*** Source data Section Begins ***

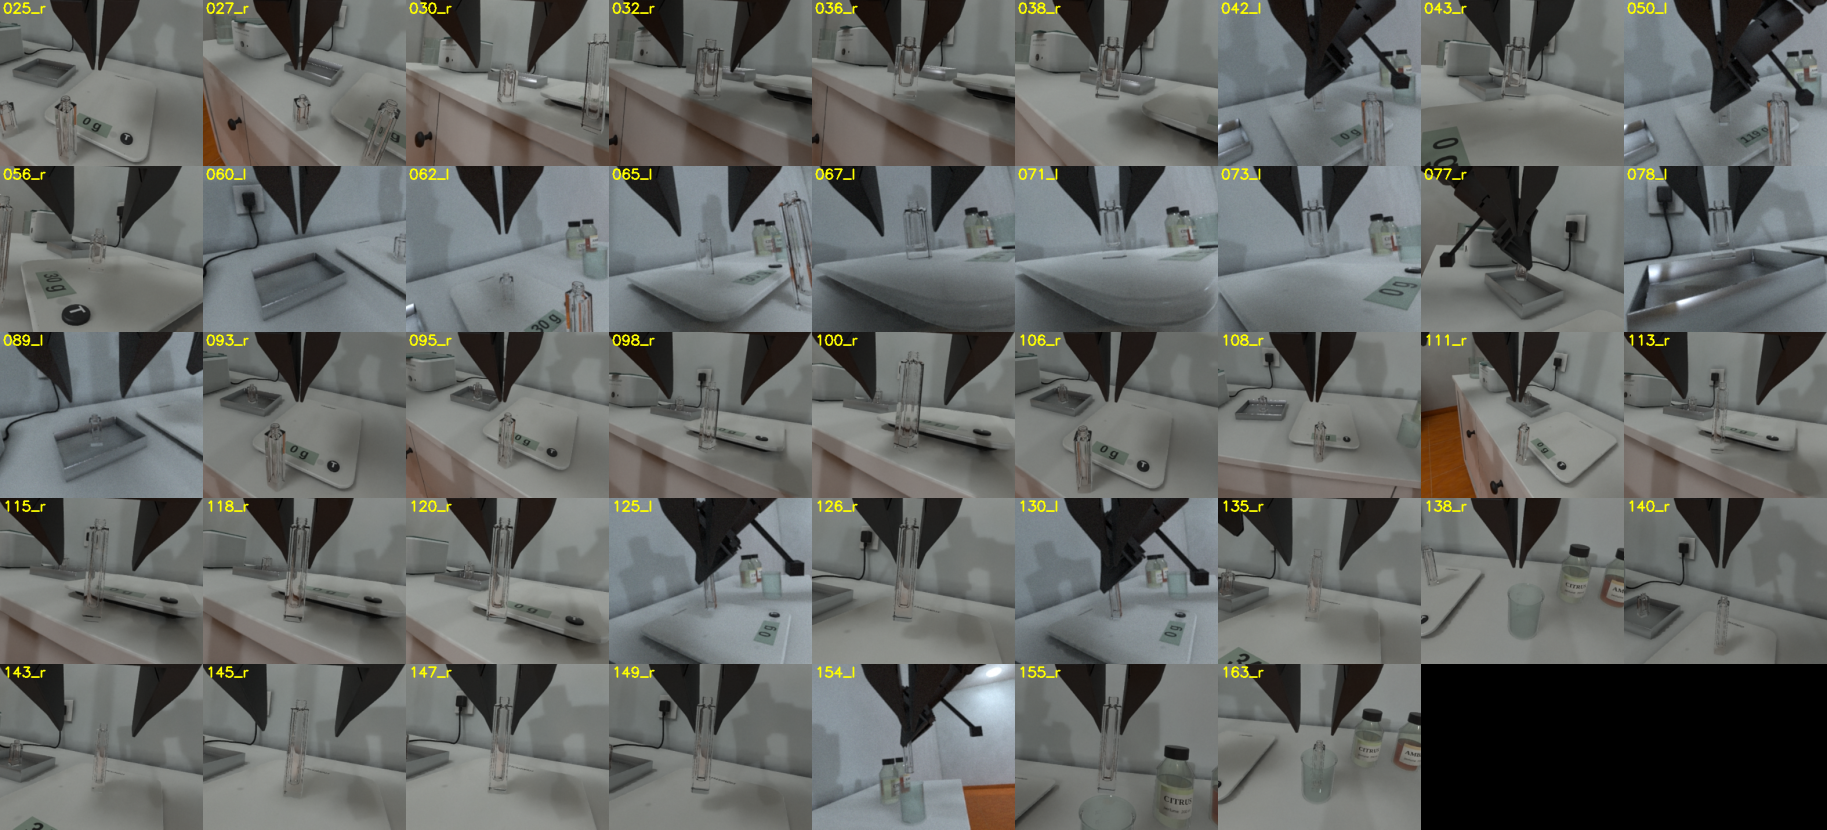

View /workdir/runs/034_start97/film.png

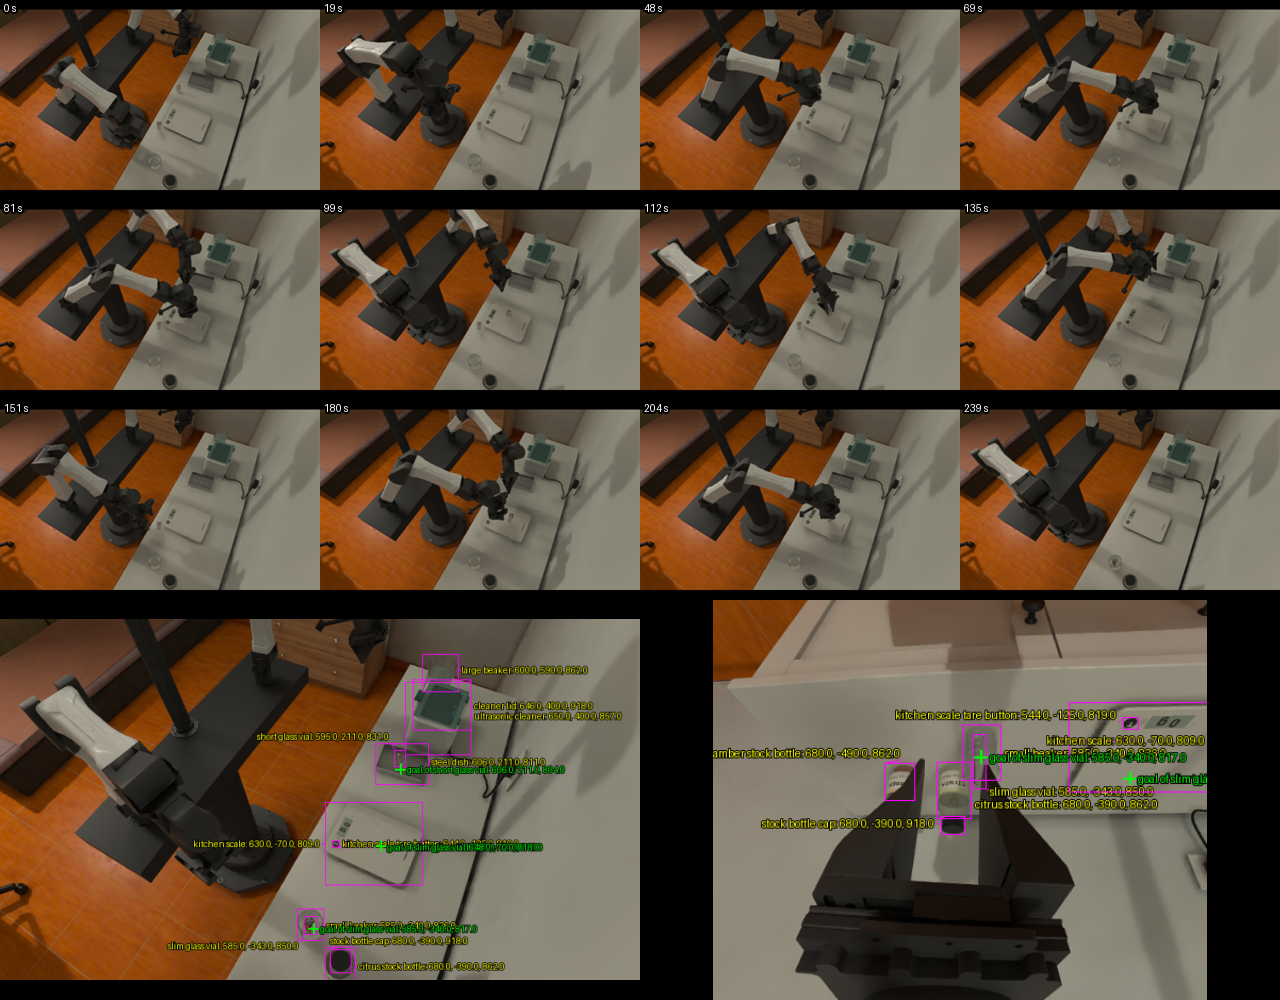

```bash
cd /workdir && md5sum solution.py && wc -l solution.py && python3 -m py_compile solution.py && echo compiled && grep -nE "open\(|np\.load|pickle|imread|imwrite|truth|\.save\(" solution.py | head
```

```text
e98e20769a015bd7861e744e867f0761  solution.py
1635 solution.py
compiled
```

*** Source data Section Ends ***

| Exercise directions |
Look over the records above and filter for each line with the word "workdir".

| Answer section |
View /workdir/runs/034_start97/film.png
cd /workdir && md5sum solution.py && wc -l solution.py && python3 -m py_compile solution.py && echo compiled && grep -nE "open\(|np\.load|pickle|imread|imwrite|truth|\.save\(" solution.py | head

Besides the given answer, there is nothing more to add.